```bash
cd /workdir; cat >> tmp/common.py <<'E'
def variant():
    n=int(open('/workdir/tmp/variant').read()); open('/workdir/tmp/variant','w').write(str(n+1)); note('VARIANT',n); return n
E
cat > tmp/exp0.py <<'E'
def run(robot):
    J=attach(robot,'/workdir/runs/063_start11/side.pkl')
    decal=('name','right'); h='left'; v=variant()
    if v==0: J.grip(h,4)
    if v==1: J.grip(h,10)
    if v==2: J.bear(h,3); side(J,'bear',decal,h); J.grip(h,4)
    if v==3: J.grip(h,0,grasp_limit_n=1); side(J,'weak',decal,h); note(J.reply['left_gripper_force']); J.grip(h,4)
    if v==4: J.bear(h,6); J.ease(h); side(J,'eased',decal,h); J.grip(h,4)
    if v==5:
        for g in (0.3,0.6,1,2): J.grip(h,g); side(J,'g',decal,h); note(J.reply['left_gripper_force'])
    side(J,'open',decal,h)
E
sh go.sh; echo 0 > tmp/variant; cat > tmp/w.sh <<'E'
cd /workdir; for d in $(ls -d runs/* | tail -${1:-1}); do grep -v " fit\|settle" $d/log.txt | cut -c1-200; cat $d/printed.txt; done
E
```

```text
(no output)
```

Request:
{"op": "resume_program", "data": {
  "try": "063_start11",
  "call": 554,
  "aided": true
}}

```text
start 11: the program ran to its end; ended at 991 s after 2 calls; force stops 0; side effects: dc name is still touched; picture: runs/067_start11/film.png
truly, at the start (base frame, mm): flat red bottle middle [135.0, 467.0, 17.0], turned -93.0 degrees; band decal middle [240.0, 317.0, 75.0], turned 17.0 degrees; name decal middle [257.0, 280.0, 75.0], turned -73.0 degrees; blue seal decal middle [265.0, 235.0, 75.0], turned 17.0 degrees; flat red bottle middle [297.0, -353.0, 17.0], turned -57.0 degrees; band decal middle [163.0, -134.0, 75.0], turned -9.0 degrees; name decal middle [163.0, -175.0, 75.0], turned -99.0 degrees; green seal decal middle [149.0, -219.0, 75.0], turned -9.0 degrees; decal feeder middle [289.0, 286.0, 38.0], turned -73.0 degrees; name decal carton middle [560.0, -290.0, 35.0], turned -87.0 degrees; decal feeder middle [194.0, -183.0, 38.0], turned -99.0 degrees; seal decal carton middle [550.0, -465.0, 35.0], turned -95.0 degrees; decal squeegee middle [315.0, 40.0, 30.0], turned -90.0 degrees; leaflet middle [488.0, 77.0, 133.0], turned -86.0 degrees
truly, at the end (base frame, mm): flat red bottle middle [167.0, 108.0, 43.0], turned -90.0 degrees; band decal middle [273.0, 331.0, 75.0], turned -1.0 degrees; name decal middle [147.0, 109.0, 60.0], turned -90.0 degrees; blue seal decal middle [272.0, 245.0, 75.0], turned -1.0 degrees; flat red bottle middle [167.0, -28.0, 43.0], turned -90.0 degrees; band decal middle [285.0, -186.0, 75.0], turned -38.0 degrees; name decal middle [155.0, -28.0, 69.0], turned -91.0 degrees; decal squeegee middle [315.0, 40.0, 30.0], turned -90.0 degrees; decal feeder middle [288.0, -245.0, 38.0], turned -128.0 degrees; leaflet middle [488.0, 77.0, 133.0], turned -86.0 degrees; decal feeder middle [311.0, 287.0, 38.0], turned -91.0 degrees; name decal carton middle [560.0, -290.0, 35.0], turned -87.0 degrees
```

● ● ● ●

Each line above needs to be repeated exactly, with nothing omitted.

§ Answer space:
```bash
cd /workdir; cat >> tmp/common.py <<'E'
def variant():
    n=int(open('/workdir/tmp/variant').read()); open('/workdir/tmp/variant','w').write(str(n+1)); note('VARIANT',n); return n
E
cat > tmp/exp0.py <<'E'
def run(robot):
    J=attach(robot,'/workdir/runs/063_start11/side.pkl')
    decal=('name','right'); h='left'; v=variant()
    if v==0: J.grip(h,4)
    if v==1: J.grip(h,10)
    if v==2: J.bear(h,3); side(J,'bear',decal,h); J.grip(h,4)
    if v==3: J.grip(h,0,grasp_limit_n=1); side(J,'weak',decal,h); note(J.reply['left_gripper_force']); J.grip(h,4)
    if v==4: J.bear(h,6); J.ease(h); side(J,'eased',decal,h); J.grip(h,4)
    if v==5:
        for g in (0.3,0.6,1,2): J.grip(h,g); side(J,'g',decal,h); note(J.reply['left_gripper_force'])
    side(J,'open',decal,h)
E
sh go.sh; echo 0 > tmp/variant; cat > tmp/w.sh <<'E'
cd /workdir; for d in $(ls -d runs/* | tail -${1:-1}); do grep -v " fit\|settle" $d/log.txt | cut -c1-200; cat $d/printed.txt; done
E
```

```text
(no output)
```

Request:
{"op": "resume_program", "data": {
  "try": "063_start11",
  "call": 554,
  "aided": true
}}

```text
start 11: the program ran to its end; ended at 991 s after 2 calls; force stops 0; side effects: dc name is still touched; picture: runs/067_start11/film.png
truly, at the start (base frame, mm): flat red bottle middle [135.0, 467.0, 17.0], turned -93.0 degrees; band decal middle [240.0, 317.0, 75.0], turned 17.0 degrees; name decal middle [257.0, 280.0, 75.0], turned -73.0 degrees; blue seal decal middle [265.0, 235.0, 75.0], turned 17.0 degrees; flat red bottle middle [297.0, -353.0, 17.0], turned -57.0 degrees; band decal middle [163.0, -134.0, 75.0], turned -9.0 degrees; name decal middle [163.0, -175.0, 75.0], turned -99.0 degrees; green seal decal middle [149.0, -219.0, 75.0], turned -9.0 degrees; decal feeder middle [289.0, 286.0, 38.0], turned -73.0 degrees; name decal carton middle [560.0, -290.0, 35.0], turned -87.0 degrees; decal feeder middle [194.0, -183.0, 38.0], turned -99.0 degrees; seal decal carton middle [550.0, -465.0, 35.0], turned -95.0 degrees; decal squeegee middle [315.0, 40.0, 30.0], turned -90.0 degrees; leaflet middle [488.0, 77.0, 133.0], turned -86.0 degrees
truly, at the end (base frame, mm): flat red bottle middle [167.0, 108.0, 43.0], turned -90.0 degrees; band decal middle [273.0, 331.0, 75.0], turned -1.0 degrees; name decal middle [147.0, 109.0, 60.0], turned -90.0 degrees; blue seal decal middle [272.0, 245.0, 75.0], turned -1.0 degrees; flat red bottle middle [167.0, -28.0, 43.0], turned -90.0 degrees; band decal middle [285.0, -186.0, 75.0], turned -38.0 degrees; name decal middle [155.0, -28.0, 69.0], turned -91.0 degrees; decal squeegee middle [315.0, 40.0, 30.0], turned -90.0 degrees; decal feeder middle [288.0, -245.0, 38.0], turned -128.0 degrees; leaflet middle [488.0, 77.0, 133.0], turned -86.0 degrees; decal feeder middle [311.0, 287.0, 38.0], turned -91.0 degrees; name decal carton middle [560.0, -290.0, 35.0], turned -87.0 degrees
```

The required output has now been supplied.